Why It Matters Beyond Ophthalmology
The principles demonstrated here—3D-native modeling combined with contrastive multi-modal alignment—carry obvious relevance to other specialties that juggle heterogeneous imaging. Oncology could align PET’s metabolic signals with CT’s anatomy and MRI’s soft-tissue contrast to stage tumors and predict response, using a shared embedding to reconcile modalities collected on different scanners and schedules. Cardiology could tie echocardiography’s real-time dynamics to cardiac MRI’s structural fidelity, improving phenotyping in cardiomyopathies where tissue characterization and motion patterns both matter. Neurology could fuse 3D MRI with diffusion and functional imaging to anticipate progression in neurodegeneration, where longitudinal subtlety outpaces human perception.
Just as important is the foundation-model strategy. Pretraining across large, diverse, multi-institutional datasets provides a bedrock of generalization that makes downstream fine-tuning economical and robust. Contrastive alignment like COEP then stitches modalities into a single language, enabling cross-modal retrieval, resilience to missing data, and interpretable reasoning that traces back to clinical correlates. The payoff looks similar across domains: fewer brittle, siloed pipelines; more durable performance under device change; and a shift from static classification toward prognosis and longitudinal guidance. In effect, OCTCube-M illustrates a blueprint for clinical AI that respects the physics and practice of imaging rather than forcing them into uniform molds.

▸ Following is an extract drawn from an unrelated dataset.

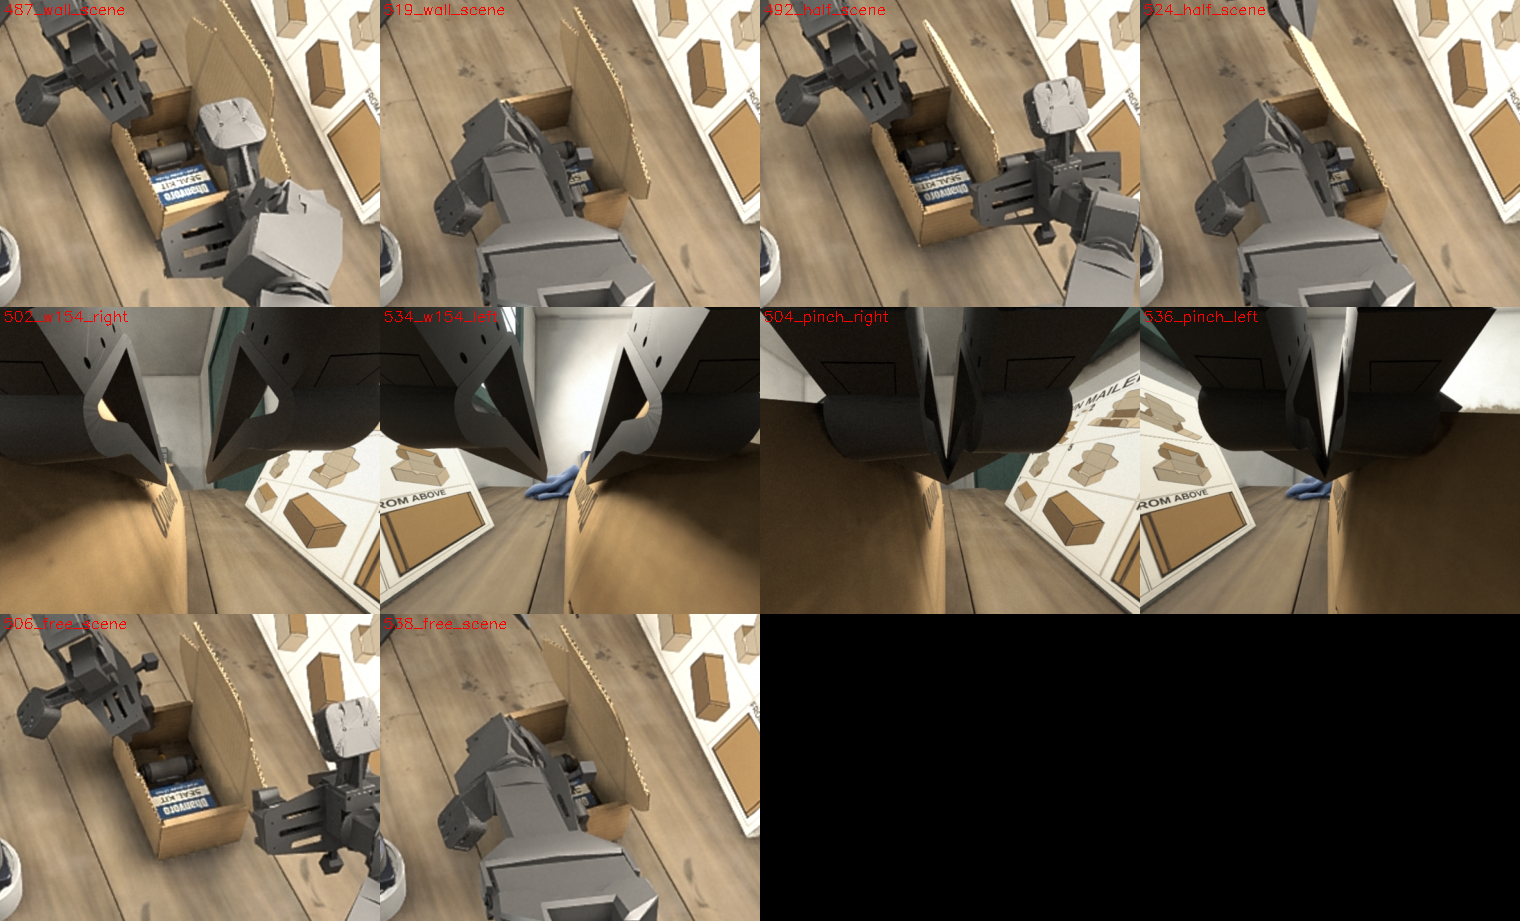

Turning Capability Into Care: What Should Happen Next
Real-world impact required steps that were concrete, staged, and measurable. Health systems prioritized pilot deployments in retina clinics that already archived OCT, IR, and EF, using a shadow mode to compare model outputs with clinician reads over several months. Imaging vendors exposed stable APIs for volume ingestion and metadata, enabling on-device pre-processing and deterministic reconstruction that preserved cross-site consistency. Informatics teams implemented audit trails and version locking, so each inference could be traced to the exact model hash and pre-processing pipeline. These actions formed a baseline for reliability before clinical decisions depended on the system.
Clinicians and researchers then focused on three practical moves. First, assemble reference libraries of adjudicated cases spanning devices and diagnoses, powering cross-modal retrieval and offering a safety net when image quality fluctuated. Second, define governance triggers—such as shifts in calibration curves or sudden changes in uncertainty distributions—that automatically initiated reviews or temporary rollbacks. Third, tailor training extensions to local needs: add fundus autofluorescence for atrophy tracking, or fluorescein angiography for ischemia mapping, without retraining from scratch by leveraging the modular structure of OCTCube-M. Taken together, these steps translated a promising foundation model into dependable clinical support, turning 3D-native, multi-modal intelligence into day-to-day gains in accuracy, efficiency, and patient-specific planning.